L’État n’est pas une métaphysique, propre à le rattacher à un « Etat total ». Il dépend des différents groupes sociaux. Il inclut le pluralisme en son sein. Pluralisme sans lequel il est une entité vide de substance et de sens. L’Etat démocratique est en pratique, et nécessairement, objet de compromis permanents, tributaire des groupes d’intérêts, du corporatisme syndical, des partis, des associations, des lobbies, des groupes médiatiques. Les théories pluralistes libérales refusent que l’État soit une « unité englobante ». L’État, pour les pluralistes est une instance ou une association presque semblable aux autres associations, quoique particulière, qui ne doit pas chercher à démolir les autres associations par l’argument de l’autorité. La société vit ses différences dans l’histoire se faisant, le pouvoir tente de coordonner l’ensemble. C’est pourquoi le « peuple » n’est jamais véritablement peuple. Le peuple est un ensemble de groupes et d’individus divers et hétérogènes en conflit les uns avec les autres. Le peuple ne peut être homogène. Seul l’esprit l’est. On ne doit donc pas, comme le fait Kais Saied s’en réclamer comme s’il s’agissait d’une entité homogène, incolore, divine même.

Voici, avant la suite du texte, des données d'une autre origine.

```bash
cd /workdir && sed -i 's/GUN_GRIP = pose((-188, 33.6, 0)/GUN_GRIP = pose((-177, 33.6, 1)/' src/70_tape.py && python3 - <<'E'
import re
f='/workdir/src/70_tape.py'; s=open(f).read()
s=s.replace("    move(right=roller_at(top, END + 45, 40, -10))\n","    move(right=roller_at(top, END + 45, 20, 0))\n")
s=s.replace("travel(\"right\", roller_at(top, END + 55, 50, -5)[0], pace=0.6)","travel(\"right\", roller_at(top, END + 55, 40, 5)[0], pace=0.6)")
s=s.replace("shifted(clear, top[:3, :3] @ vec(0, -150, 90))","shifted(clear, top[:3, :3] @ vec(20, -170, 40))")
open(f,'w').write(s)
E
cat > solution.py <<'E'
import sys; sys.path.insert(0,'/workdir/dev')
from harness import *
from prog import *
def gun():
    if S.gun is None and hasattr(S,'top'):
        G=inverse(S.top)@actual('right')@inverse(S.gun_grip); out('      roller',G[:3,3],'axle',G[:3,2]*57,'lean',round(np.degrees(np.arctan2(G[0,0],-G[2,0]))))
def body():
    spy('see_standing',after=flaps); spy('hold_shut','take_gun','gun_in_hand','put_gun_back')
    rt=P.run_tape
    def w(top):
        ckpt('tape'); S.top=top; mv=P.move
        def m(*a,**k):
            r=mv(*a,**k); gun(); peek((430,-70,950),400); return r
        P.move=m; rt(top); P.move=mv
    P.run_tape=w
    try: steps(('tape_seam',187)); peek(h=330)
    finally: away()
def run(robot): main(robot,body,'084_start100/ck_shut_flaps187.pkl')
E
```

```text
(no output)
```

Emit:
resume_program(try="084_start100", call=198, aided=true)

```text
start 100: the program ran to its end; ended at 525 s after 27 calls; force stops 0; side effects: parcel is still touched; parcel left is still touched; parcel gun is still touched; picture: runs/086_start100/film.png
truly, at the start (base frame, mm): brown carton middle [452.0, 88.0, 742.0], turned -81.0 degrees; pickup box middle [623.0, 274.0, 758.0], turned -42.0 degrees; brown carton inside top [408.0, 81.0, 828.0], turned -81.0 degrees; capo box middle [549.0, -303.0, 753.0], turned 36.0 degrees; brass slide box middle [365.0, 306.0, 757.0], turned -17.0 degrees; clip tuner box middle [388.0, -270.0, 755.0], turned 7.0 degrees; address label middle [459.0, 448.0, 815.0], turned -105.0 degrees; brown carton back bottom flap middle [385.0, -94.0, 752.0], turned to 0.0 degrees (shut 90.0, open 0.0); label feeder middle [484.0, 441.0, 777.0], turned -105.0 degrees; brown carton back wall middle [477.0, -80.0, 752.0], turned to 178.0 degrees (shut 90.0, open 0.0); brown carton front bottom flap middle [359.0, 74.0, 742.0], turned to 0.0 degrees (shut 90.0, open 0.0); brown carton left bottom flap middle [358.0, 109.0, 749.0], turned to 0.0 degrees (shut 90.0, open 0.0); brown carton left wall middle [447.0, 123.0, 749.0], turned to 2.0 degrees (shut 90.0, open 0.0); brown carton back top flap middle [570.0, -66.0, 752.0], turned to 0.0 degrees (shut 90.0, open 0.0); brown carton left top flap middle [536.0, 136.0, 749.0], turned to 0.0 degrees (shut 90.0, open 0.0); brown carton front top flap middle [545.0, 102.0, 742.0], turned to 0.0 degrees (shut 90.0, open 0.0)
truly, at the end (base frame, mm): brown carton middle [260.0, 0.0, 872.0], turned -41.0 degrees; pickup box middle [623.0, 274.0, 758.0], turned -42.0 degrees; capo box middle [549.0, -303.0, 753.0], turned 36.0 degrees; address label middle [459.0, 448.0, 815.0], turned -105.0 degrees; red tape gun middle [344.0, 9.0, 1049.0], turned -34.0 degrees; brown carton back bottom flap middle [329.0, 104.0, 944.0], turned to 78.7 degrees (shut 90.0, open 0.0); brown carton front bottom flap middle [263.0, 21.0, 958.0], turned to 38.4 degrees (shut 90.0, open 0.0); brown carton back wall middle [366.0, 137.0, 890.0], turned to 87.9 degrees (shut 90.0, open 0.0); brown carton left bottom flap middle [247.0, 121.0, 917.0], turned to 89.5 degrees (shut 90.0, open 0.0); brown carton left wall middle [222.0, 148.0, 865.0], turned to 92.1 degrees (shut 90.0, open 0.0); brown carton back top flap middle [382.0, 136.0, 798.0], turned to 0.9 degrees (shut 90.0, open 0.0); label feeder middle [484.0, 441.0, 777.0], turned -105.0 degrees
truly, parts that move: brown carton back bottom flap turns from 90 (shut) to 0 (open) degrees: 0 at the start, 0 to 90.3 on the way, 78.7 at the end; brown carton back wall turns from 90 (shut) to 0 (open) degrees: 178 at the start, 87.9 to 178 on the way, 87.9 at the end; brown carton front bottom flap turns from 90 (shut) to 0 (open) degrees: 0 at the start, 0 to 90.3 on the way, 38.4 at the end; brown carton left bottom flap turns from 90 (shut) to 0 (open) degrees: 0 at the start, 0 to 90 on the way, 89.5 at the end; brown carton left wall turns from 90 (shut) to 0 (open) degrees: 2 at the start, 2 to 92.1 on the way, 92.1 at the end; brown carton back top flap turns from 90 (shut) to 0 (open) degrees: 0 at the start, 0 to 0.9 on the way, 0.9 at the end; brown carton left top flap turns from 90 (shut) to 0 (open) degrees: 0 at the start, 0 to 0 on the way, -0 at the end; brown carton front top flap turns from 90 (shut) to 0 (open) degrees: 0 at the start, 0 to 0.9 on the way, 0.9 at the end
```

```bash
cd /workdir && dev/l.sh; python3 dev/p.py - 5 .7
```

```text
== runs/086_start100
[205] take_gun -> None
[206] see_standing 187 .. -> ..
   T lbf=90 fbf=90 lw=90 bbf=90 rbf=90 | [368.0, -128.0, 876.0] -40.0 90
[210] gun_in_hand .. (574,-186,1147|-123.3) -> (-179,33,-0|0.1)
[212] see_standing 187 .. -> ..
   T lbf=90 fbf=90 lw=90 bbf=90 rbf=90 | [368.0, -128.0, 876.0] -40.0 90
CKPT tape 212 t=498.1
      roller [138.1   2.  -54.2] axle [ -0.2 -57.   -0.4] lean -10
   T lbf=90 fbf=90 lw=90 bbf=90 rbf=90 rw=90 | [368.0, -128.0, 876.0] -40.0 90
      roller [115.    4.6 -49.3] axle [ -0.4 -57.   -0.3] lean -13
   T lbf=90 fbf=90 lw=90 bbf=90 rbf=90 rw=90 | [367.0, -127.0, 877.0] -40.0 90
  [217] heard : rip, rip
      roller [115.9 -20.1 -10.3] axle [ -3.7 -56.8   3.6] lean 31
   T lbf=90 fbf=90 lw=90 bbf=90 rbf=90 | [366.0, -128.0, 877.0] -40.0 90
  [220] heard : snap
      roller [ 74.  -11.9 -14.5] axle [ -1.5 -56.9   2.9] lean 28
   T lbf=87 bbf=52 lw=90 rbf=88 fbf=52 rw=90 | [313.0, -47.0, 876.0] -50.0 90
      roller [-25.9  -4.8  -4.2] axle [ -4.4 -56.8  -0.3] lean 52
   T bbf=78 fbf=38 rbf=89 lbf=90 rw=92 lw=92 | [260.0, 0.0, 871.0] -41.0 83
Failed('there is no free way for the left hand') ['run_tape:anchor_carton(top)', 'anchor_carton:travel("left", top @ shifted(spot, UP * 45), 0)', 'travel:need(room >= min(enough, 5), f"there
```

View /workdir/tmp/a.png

Oui, l’homme vit dans la société dans une multitude de devoirs et de relations de loyauté juxtaposés, dans une communauté civile ou religieuse ou à travers des associations et organisations diverses et plurielles, des syndicats, des partis, clubs de sport ou de réflexion, en famille, etc. L’Etat est juste l’arbitre-décideur en chef, qui n’opprime pas. L’Etat ne doit pas faire peur, disait Spinoza, il doit au contraire libérer les individus de la contrainte. L’Etat a, pour lui, la liberté comme finalité, pas seulement l’ordre. L’Etat est un supérieur institutionnel, hiérarchisant les autorités tout en leur fixant des bornes. Neutre, il n’est pas un supérieur moral et idéologique, veillant à tout, accomplissant tout (sauf en état de guerre entre deux nations). Même dans un Etat d’exception, il n’est pas normalement totalement exception (les parlements doivent veiller), même s’il doit décider de beaucoup de choses.

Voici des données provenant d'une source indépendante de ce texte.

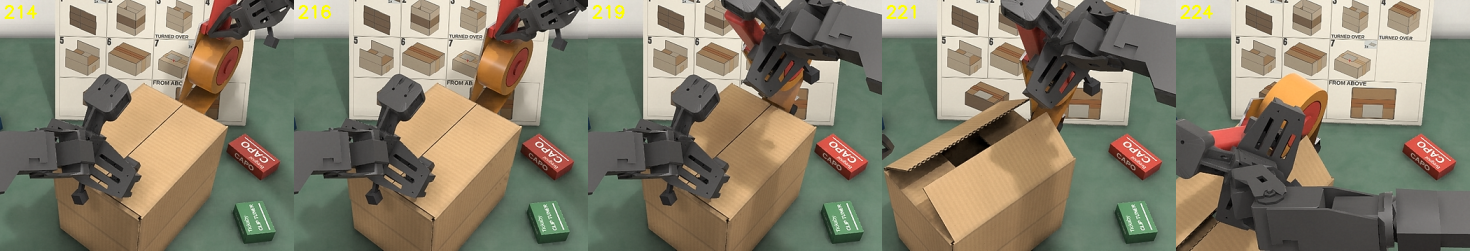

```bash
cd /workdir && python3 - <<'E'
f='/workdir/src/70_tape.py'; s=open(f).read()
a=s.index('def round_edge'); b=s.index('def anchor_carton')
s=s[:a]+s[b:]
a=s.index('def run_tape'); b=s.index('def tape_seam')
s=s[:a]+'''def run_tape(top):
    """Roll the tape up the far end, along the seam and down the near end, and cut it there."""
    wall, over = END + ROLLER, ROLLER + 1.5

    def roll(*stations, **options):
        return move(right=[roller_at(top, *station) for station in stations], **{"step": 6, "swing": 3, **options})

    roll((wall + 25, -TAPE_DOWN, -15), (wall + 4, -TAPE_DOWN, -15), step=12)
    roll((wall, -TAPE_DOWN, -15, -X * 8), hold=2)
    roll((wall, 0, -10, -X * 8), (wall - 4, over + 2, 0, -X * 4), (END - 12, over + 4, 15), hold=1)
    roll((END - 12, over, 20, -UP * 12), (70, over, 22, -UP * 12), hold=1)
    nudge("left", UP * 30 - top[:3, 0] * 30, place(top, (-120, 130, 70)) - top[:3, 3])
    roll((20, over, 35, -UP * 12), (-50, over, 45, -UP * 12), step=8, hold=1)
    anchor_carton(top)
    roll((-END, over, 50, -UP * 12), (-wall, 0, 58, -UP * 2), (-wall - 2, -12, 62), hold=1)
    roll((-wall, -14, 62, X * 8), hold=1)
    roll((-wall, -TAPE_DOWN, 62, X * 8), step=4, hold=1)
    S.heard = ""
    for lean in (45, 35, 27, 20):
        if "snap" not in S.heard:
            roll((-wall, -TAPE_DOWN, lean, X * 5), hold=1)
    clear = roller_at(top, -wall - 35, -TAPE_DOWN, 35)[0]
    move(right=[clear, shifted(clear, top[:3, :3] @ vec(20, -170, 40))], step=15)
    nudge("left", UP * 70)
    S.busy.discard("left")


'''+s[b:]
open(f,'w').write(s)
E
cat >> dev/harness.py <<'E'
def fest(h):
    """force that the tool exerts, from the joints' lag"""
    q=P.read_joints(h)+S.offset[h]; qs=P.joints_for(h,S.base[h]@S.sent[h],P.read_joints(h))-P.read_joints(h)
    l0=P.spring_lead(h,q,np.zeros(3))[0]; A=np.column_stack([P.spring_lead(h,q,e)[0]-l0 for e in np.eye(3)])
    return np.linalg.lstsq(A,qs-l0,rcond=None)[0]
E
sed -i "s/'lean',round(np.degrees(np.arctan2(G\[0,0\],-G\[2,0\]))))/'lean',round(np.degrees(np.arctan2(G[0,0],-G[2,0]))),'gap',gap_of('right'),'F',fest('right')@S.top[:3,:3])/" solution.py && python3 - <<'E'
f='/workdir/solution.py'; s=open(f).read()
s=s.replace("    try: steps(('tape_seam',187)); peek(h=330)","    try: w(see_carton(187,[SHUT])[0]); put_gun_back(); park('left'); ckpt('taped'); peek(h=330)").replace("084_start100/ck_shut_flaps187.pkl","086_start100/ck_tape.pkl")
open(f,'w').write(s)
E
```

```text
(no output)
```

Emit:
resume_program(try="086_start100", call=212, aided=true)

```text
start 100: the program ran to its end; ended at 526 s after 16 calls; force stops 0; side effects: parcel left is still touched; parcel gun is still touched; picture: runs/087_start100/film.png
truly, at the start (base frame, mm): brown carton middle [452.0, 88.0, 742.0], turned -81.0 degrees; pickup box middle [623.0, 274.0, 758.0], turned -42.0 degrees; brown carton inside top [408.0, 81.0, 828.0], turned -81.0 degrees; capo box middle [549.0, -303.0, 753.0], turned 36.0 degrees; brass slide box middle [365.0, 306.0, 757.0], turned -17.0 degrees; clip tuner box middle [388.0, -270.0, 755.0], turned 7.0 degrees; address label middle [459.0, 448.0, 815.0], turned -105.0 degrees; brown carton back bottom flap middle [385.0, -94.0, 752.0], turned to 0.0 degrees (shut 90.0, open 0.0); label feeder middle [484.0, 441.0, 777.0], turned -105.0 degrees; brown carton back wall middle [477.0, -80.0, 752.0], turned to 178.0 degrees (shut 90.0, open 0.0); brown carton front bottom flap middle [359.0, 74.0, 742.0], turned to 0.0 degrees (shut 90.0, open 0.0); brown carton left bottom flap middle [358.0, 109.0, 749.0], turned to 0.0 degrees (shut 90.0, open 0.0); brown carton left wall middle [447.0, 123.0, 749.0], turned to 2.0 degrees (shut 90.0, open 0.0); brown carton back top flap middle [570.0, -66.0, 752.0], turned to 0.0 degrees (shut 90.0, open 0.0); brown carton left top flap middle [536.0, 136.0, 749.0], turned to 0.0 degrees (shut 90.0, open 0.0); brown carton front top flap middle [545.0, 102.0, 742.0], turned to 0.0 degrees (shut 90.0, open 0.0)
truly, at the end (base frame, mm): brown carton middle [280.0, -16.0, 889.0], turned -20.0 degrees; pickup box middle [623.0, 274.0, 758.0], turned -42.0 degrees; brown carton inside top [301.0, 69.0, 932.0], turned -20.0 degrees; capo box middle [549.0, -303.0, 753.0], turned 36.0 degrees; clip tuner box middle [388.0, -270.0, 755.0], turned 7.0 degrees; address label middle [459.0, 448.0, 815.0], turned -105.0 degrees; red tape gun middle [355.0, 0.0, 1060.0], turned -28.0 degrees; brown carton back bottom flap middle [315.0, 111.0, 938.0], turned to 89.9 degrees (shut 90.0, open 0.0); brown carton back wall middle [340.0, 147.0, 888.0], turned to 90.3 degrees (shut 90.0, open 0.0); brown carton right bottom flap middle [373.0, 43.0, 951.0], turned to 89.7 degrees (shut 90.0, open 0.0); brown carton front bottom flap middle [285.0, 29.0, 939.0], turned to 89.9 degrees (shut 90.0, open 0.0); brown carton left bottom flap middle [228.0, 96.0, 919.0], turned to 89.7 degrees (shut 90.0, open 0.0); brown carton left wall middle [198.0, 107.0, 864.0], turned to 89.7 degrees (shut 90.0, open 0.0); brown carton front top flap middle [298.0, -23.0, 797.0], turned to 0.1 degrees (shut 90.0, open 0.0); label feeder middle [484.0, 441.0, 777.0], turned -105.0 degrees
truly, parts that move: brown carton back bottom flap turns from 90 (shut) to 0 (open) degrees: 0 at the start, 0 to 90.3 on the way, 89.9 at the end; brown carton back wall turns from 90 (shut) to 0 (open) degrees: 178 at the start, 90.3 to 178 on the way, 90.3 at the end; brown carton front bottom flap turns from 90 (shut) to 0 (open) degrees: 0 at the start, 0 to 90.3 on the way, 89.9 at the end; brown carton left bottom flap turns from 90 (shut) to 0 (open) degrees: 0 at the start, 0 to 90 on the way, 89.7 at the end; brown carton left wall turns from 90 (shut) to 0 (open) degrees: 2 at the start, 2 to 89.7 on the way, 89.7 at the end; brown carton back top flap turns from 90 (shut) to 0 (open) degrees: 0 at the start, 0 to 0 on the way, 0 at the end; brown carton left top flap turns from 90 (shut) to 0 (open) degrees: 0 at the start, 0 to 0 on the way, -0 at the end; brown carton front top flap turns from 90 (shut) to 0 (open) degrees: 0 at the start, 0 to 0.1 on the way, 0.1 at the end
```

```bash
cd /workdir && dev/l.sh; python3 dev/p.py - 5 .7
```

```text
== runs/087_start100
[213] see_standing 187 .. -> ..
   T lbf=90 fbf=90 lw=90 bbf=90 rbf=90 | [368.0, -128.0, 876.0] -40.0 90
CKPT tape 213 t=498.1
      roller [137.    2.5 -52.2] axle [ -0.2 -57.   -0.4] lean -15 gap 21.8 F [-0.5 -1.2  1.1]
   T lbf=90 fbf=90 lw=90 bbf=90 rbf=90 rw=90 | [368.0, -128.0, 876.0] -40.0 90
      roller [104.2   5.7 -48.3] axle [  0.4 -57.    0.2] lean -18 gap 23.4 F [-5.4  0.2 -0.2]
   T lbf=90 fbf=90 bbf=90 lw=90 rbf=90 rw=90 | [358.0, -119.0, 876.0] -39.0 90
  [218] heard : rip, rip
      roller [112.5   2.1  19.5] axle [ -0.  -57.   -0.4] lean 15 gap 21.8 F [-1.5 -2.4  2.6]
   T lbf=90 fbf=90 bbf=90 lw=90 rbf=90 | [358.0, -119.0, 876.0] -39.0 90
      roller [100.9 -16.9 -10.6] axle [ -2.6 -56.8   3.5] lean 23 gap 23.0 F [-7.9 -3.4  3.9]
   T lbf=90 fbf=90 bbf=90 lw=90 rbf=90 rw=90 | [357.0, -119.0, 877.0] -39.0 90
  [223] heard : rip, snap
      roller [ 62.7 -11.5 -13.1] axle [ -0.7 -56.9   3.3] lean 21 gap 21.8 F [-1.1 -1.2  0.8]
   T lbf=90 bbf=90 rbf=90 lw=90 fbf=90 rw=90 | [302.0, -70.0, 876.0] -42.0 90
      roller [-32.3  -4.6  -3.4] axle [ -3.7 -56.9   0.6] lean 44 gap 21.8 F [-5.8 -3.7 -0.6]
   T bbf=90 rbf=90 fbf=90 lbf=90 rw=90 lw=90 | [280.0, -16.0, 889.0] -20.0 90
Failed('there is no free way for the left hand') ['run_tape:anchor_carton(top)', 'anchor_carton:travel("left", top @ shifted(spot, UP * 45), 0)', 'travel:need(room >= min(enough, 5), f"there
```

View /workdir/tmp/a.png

La fragilité de l’État à travers ses institutions de base, comme en Tunisie depuis dix ans, conduit certes instinctivement les populations et les groupes sociaux à se libérer des contraintes et du devoir d’obéissance, qui n’a plus de sens en l’absence de la hiérarchisation et de la cohérence des autorités. L’incohérence et les contradictions institutionnelles sont en quelque sorte une invitation à l’insubordination sociale. Mais la superpuissance de l’Etat, sans mesure et sans proportion, notamment dans le cadre du déclenchement des mesures exceptionnelles, risque aussi de conduire à la même insubordination, voire à la résistance violente. Un juste équilibre est nécessaire entre ces deux tendances extrêmes.

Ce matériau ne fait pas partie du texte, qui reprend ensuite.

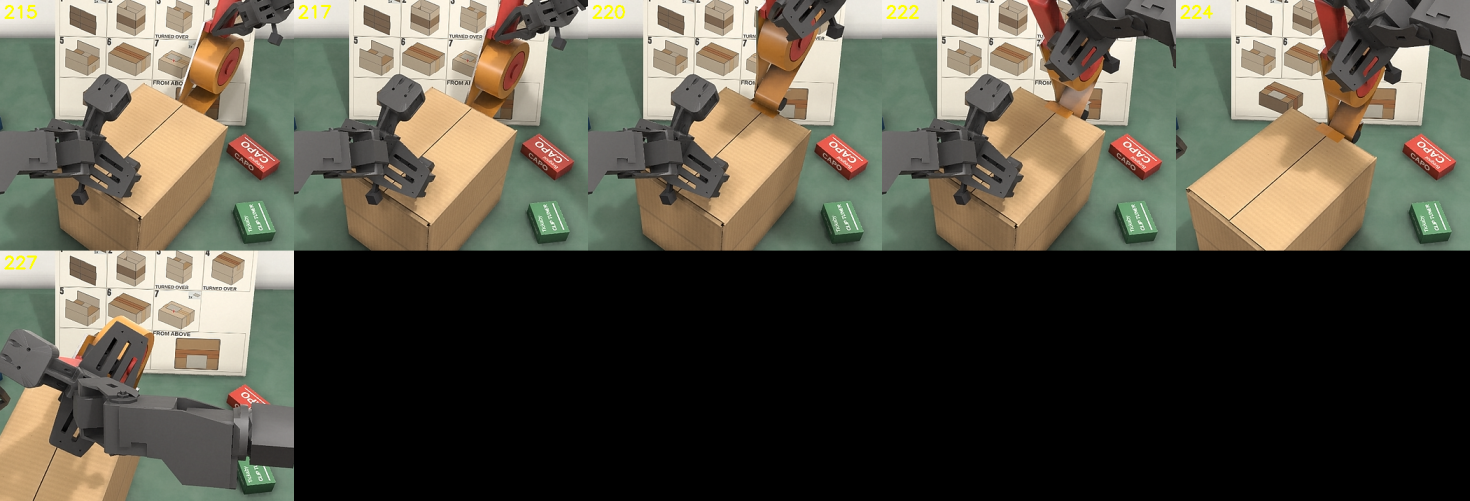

Le prétexte de l’exceptionnalité de l’État ne doit pas conduire à la subsomption de toutes les autorités, de l’individualité, du pluralisme (véritable), ou à l’effacement de la société civile. Le problème de la scission de la société civile (la dynamique) et de l’État (le garant) est nécessaire. Leur confusion dans « l’Etat total » est redoutable. Un État pluraliste, démocratique, doit assumer en quelque sorte ses propres crises et conflits, par la politique et par le droit, en faisant la part des choses. Comme le croit Chantal Mouffe, le politique ne peut être saisi sans la dualité antagonisme/hégémonie (Ch. Mouffe,  2014, Agonistique. Penser politiquement le monde, Beaux-Arts de Paris Editions). Si la société n’est que la société d’un Etat, l’Etat n’est que l’Etat d’une société. La domination de l’Etat sur la société n’est pas à sens unique, mais à double sens.